One of the most wonderful things about CMP was the annual summer conference, when all the sales and editorial employees were gathered for a week on Long Island to meet, mingle, learn and party. For the 10th anniversary summer conference in 1982, spouses were invited. My wife and 18-month-old baby came, but we weren't sure whether to bring the baby to the party, and if not, how to arrange child care. I mentioned the problem to Gerry, who said, "The woman who used to watch our children is still in the area," Thus, he loaned me the family nanny for the night. It was a great party, made better by the presence of my wife.

[Gifford Pinchot IV spoke one year at summer conference, and introduced CMP employees to what he called the Jesuit Rule: "It is easier to ask forgiveness than permission." A few months later, Gerry confided in me that hiring Pinchot as a speaker was "a bad idea." Another year, Penn and Teller came and taught a CMP executive to do the disappearing scarf trick.]

In  early 1984, I left CMP for a few months. When I returned, Gerry asked me up to his office and inquired as to what I wanted to be doing in five years. I told him I hoped I'd still be working for him. "No you won't," he said. "Here, let me take you downstairs and introduce you to someone." He introduced me to his son Michael, who was working for some other CMP Publication (one of the travel publications, I think). "Paul, this is the next president of CMP. Michael, this is one of our best employees." And thus began another warm relationship with the Leeds family, that lasted until the family sold the company in 1999 (and has continued on an occasional basis since).

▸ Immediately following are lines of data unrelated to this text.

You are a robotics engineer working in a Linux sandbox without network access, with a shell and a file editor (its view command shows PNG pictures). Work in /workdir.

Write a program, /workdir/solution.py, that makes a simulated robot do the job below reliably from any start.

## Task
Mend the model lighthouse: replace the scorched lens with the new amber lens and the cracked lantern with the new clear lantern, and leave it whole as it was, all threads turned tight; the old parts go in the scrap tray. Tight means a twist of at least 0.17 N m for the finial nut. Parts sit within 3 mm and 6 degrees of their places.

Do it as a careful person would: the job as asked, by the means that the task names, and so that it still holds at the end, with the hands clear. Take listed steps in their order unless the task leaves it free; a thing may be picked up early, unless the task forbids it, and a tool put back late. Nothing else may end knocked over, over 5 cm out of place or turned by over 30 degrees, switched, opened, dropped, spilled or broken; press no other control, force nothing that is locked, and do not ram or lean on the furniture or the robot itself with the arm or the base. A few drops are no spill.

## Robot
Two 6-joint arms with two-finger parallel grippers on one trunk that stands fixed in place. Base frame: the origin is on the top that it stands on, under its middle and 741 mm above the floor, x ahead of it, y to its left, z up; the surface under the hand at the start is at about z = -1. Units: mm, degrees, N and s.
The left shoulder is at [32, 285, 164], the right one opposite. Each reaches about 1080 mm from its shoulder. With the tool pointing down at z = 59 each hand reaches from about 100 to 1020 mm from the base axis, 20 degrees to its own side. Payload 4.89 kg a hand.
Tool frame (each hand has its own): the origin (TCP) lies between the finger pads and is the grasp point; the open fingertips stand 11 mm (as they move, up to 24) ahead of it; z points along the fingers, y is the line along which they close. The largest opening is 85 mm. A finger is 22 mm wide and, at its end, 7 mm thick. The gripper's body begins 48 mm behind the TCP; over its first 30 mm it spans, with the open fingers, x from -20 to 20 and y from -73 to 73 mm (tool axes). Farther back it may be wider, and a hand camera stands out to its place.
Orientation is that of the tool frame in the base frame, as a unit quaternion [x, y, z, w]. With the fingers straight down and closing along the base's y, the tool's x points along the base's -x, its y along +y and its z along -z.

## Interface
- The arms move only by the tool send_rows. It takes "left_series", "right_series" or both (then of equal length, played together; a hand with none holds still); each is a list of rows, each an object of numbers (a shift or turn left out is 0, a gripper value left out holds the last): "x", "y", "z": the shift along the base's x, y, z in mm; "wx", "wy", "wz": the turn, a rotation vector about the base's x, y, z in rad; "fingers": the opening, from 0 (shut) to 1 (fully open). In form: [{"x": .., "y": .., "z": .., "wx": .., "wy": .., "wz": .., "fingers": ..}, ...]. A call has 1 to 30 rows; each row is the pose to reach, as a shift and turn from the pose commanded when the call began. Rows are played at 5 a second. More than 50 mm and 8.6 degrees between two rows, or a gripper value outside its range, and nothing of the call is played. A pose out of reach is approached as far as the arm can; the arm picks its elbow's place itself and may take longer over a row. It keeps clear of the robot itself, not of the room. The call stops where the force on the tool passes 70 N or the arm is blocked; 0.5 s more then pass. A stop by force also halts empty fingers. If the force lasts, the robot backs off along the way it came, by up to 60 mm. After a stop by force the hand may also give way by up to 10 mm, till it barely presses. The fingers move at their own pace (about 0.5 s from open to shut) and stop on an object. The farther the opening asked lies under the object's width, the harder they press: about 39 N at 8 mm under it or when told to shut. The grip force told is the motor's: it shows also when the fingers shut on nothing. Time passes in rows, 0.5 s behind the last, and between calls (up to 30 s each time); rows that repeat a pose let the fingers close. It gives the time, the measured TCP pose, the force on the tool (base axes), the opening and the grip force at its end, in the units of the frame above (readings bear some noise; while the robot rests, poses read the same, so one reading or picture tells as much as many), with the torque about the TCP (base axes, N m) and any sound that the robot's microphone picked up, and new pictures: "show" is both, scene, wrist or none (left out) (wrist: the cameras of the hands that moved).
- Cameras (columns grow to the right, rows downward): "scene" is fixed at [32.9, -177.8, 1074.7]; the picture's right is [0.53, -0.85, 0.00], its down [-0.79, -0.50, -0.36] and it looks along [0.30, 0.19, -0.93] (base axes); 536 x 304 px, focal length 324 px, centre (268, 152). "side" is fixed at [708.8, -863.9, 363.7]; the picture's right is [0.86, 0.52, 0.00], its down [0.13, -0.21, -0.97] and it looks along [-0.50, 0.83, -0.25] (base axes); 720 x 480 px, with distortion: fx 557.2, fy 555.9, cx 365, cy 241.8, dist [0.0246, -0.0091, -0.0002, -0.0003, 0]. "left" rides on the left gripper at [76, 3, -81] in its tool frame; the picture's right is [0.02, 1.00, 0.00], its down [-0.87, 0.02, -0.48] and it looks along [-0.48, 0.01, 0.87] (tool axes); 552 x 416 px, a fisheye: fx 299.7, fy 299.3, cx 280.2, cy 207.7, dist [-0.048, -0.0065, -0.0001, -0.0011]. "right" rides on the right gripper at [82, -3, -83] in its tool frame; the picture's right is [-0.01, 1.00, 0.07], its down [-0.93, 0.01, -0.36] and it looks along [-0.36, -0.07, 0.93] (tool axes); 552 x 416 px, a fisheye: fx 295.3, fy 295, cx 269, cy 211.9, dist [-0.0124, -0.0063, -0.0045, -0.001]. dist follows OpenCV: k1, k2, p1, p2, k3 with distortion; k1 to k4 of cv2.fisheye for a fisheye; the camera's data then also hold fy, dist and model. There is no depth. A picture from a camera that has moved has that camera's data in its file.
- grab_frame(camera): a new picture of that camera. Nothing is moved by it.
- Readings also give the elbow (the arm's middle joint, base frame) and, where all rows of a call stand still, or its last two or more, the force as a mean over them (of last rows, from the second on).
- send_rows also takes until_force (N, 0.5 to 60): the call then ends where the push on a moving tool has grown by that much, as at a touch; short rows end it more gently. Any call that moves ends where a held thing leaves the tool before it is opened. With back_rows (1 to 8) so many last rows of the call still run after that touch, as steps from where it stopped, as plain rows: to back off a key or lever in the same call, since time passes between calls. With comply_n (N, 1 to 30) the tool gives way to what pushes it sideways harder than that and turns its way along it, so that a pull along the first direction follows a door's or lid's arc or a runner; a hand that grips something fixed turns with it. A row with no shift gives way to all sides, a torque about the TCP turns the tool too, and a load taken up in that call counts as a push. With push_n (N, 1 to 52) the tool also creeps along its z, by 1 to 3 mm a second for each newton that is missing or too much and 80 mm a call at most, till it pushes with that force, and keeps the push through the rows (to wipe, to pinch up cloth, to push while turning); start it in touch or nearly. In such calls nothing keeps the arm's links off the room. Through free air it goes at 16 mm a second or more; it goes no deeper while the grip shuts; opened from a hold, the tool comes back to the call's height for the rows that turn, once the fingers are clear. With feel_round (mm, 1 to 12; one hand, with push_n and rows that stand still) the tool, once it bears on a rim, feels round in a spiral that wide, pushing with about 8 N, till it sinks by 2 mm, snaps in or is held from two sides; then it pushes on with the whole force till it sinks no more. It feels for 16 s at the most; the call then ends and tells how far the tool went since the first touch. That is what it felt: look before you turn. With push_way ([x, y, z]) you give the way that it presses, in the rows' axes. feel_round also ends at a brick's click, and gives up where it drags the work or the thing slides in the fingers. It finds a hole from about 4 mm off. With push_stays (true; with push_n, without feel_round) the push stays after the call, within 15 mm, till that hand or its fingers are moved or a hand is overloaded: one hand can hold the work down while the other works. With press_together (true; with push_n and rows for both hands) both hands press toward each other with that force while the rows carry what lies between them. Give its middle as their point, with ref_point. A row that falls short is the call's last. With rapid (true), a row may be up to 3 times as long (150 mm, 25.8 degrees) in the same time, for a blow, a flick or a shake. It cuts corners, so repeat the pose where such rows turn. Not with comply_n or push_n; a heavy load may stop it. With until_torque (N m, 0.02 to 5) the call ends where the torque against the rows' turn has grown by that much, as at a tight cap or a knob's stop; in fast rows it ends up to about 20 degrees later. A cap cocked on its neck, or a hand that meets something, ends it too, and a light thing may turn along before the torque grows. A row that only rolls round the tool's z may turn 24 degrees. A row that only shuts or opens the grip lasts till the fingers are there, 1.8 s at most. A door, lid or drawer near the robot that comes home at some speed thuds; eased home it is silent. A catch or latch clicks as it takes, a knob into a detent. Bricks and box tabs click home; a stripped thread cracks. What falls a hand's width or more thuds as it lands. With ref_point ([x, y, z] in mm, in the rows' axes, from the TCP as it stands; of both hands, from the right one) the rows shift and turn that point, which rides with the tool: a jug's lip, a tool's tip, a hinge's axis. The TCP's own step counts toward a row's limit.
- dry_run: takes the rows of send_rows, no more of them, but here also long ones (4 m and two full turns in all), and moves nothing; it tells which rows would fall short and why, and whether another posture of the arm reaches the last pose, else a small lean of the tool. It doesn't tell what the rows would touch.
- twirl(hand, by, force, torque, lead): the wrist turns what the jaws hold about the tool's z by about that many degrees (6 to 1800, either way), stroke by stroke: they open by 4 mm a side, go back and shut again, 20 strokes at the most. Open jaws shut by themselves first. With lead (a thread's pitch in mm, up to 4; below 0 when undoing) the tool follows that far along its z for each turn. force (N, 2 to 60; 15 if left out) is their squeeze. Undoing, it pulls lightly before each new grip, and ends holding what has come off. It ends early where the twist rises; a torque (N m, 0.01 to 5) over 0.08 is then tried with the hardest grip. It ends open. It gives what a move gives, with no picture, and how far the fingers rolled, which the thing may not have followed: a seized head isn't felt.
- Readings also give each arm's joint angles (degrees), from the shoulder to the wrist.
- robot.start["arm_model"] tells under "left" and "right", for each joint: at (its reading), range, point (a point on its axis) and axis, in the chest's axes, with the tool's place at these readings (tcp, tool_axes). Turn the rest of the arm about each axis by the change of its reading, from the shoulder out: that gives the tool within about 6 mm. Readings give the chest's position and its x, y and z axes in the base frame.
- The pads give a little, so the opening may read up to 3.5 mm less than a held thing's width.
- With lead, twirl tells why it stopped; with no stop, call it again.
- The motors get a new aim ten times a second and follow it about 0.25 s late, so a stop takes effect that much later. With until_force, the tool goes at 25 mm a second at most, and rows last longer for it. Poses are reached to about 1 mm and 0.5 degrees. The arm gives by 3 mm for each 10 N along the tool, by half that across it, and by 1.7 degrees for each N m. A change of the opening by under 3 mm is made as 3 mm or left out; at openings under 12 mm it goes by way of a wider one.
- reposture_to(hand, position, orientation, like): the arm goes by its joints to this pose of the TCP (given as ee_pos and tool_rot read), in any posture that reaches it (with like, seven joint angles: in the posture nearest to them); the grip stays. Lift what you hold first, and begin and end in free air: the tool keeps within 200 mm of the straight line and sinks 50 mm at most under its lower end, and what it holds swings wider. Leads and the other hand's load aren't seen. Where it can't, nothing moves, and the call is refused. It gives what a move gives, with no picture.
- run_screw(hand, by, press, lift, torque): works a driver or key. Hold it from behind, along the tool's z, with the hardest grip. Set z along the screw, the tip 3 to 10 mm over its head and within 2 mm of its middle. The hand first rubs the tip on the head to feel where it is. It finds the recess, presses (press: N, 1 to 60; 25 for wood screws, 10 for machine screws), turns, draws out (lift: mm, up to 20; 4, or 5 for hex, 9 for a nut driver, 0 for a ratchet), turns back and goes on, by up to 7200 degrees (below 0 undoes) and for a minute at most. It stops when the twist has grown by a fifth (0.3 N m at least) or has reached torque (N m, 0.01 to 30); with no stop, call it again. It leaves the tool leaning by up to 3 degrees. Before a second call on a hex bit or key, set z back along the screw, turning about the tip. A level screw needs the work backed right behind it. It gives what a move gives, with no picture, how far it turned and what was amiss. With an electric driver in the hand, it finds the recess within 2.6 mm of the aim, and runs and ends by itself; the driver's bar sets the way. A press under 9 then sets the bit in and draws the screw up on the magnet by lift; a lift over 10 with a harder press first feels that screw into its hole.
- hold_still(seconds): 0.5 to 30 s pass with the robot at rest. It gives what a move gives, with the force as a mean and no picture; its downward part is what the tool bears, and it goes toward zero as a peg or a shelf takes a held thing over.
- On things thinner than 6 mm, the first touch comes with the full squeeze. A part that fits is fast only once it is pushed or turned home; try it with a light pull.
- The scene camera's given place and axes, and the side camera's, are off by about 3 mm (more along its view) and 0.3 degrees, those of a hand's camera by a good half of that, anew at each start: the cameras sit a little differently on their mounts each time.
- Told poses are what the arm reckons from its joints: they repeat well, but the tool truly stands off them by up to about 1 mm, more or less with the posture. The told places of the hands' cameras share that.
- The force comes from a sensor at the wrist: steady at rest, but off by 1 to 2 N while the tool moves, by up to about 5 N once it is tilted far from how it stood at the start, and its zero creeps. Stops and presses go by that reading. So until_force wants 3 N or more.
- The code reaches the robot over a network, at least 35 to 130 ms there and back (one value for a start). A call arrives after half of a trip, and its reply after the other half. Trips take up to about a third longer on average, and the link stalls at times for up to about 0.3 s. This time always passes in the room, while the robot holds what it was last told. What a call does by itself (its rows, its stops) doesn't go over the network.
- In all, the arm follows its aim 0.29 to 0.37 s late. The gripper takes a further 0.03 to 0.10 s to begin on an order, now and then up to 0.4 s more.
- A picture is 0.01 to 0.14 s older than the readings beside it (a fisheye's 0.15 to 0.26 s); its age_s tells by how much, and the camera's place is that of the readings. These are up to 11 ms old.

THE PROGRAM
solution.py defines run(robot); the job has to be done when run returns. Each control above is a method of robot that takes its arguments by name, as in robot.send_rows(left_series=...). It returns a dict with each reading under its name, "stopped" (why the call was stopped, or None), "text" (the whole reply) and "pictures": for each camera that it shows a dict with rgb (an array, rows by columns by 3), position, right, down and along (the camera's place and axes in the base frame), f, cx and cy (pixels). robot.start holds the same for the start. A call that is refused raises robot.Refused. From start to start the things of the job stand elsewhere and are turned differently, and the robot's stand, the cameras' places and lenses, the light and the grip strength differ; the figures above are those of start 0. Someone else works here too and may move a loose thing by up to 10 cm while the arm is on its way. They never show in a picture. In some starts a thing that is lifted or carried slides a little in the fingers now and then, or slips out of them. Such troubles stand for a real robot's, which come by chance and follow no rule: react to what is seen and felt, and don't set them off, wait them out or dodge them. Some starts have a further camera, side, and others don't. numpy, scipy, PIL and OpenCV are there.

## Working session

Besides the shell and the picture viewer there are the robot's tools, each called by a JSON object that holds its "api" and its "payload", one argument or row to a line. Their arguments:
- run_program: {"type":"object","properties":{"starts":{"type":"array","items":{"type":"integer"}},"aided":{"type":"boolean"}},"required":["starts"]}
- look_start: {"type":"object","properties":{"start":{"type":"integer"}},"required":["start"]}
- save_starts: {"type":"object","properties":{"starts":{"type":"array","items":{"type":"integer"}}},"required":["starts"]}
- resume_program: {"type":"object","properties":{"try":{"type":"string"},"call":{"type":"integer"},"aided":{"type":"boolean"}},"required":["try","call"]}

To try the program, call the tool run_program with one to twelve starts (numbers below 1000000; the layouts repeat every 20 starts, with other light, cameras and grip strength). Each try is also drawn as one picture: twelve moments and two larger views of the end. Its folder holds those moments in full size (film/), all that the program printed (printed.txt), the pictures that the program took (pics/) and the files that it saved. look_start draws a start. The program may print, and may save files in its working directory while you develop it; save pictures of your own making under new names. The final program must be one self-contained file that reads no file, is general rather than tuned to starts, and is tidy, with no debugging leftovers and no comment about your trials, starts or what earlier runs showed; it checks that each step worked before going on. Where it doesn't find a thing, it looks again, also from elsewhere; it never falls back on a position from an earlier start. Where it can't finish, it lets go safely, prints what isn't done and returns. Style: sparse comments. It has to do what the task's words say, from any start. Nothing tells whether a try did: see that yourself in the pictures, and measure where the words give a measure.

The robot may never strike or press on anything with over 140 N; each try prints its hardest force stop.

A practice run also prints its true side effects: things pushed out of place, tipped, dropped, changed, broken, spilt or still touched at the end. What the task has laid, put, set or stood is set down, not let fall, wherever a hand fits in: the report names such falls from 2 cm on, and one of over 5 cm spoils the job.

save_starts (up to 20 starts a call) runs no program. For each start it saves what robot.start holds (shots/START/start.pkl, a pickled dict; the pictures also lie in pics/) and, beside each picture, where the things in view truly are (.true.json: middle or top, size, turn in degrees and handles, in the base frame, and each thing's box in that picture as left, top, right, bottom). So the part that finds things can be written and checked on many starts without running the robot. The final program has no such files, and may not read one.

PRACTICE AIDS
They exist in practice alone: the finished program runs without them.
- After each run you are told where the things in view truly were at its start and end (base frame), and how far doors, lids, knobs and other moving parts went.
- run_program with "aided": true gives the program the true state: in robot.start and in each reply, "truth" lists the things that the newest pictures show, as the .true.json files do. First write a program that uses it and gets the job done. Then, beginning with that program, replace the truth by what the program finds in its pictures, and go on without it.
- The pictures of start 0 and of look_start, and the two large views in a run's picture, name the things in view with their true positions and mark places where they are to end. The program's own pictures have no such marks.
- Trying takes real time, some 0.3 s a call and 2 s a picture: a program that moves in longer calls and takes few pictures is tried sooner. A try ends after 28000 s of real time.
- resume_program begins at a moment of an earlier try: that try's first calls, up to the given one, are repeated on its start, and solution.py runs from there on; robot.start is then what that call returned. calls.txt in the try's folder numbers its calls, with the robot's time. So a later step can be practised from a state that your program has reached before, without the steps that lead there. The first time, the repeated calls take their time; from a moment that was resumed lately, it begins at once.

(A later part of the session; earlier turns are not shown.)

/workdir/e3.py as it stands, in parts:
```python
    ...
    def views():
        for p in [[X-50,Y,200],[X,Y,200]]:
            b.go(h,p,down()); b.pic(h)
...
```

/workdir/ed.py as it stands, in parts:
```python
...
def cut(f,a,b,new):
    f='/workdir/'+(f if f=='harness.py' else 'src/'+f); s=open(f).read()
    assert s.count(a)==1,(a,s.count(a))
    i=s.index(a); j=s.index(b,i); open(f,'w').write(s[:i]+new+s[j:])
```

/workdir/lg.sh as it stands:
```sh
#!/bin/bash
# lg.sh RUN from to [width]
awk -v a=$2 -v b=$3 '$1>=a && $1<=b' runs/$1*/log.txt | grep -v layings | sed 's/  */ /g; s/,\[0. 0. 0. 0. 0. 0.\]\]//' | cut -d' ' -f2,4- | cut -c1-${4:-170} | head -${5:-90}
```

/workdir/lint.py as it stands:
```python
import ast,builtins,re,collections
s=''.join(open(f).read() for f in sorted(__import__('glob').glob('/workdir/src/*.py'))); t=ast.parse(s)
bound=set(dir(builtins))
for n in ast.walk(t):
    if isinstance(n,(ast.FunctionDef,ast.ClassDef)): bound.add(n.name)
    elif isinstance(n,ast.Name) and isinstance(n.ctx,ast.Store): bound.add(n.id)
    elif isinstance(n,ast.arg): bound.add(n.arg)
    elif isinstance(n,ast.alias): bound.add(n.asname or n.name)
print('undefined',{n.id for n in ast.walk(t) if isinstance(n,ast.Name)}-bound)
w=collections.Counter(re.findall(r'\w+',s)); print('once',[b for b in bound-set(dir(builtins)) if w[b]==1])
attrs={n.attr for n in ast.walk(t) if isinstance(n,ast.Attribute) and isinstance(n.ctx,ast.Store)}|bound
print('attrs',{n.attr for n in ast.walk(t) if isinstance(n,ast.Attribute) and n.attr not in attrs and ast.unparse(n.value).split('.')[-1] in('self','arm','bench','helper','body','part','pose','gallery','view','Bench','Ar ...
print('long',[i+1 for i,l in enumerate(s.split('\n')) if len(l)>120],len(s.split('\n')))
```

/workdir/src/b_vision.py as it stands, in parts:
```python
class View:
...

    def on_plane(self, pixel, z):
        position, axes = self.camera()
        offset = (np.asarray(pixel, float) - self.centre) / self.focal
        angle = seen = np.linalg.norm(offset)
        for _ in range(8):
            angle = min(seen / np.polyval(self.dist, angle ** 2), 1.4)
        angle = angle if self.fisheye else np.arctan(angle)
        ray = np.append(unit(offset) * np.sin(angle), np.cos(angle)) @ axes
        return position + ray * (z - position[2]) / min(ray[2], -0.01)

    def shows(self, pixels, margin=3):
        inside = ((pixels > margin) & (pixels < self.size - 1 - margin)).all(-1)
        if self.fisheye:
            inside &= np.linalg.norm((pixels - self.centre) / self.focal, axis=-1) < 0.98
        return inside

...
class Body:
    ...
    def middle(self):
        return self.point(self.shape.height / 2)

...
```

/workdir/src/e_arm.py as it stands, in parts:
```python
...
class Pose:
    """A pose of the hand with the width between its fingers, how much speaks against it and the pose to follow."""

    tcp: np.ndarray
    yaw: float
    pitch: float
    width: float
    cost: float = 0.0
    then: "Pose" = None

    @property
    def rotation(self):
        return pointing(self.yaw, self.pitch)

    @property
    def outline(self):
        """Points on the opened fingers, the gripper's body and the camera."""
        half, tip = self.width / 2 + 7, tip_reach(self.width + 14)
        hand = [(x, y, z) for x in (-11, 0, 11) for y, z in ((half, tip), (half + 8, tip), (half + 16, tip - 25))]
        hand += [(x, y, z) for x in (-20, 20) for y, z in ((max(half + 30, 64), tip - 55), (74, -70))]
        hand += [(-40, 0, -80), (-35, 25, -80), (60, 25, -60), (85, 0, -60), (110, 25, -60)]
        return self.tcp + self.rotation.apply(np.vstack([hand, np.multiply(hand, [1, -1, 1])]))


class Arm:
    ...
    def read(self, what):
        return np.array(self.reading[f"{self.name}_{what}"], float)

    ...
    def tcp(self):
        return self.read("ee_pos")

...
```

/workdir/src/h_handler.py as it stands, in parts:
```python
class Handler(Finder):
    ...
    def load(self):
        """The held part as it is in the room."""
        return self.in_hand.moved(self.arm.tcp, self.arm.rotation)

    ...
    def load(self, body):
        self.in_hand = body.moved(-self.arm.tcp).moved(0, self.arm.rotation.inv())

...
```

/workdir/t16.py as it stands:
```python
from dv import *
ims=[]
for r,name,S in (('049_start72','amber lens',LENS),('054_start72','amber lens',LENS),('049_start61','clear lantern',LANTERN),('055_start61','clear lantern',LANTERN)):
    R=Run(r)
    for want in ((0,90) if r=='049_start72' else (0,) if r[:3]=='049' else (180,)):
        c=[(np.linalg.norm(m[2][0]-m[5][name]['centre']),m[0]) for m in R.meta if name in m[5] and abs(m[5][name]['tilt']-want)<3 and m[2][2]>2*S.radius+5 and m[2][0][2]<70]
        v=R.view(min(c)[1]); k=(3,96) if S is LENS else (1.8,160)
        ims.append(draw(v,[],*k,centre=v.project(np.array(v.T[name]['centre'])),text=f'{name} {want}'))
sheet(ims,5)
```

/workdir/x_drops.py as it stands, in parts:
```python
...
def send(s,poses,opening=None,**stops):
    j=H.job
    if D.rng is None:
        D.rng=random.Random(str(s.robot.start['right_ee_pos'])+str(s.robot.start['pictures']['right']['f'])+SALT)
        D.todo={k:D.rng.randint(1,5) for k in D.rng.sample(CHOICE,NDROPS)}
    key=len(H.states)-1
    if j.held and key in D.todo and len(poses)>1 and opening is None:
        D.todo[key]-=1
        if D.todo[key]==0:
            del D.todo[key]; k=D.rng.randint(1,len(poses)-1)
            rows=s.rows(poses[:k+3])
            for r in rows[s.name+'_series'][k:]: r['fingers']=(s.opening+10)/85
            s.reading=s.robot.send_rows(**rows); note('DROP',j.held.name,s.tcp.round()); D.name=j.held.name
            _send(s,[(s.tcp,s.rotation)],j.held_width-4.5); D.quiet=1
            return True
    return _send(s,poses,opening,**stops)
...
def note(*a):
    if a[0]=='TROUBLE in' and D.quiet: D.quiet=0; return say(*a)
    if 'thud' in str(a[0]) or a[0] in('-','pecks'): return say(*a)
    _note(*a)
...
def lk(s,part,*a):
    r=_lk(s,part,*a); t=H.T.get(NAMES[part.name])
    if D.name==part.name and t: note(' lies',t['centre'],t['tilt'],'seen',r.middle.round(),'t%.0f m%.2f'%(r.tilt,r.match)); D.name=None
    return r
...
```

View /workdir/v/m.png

Gerry and his wife Lilo ran an amazing company because they were amazing people who actually cared as much for their employees as they did their profit, and passed that attitude on to their children, who succeeded them at the helm, and to the senior officials of the company. [In fact, I know first-hand how much Gerry cared about the employees; he  found it very frustrating, in the late 90s, that he no longer knew the name of every employee; there were then 1,000 of us] Twice during my career, the unit I was working for disappeared. In neither case was I laid off; when the Leeds family was running the place, good people were kept until a position could be found for them. The third time, when CMPNet imploded, UBM, the new owners, showed no such reciprocal loyalty. I was out.

***

The only negative experience I had at CMP involved an executive whose rise was always a mystery to me. He was based on Long Island, a prequisite for promotion to senior positions at CMP. During 2000, CMPNet was suffering 33 percent turnover. The two units I ran, Winmag.com and Byte.com had zero turnover. That's right. Zero turnover. He was not my immediate supervisor, but we were having lunch because we'd known each other for nearly 20 years. I asked if anyone in Manhasset had noticed that I ran the only CMPNet units with no turnover. "I can't answer that," he said, "Since I am not your supervisor, and this is work-related feedback, I would need your supervisor's permission to tell you." I have always felt that was the most stick-up-the-ass response I ever got from any CMP executive on any subject. He later ended up advising my division to lay me off (six months after both my units were shut down). I resented it at the time (and ran an anniversary column of my layoff for years), but I've gotten over it. It would have been nice to get one attaboy for running a piepond of tranquility in a time of unrest, but apparently I'll just have to congratulate myself for it. It was a very un-Leeds conversation, but of course, by then the Leeds were gone and the long, slow slide into oblivion (under this mystery executive's hands, among others) had begun.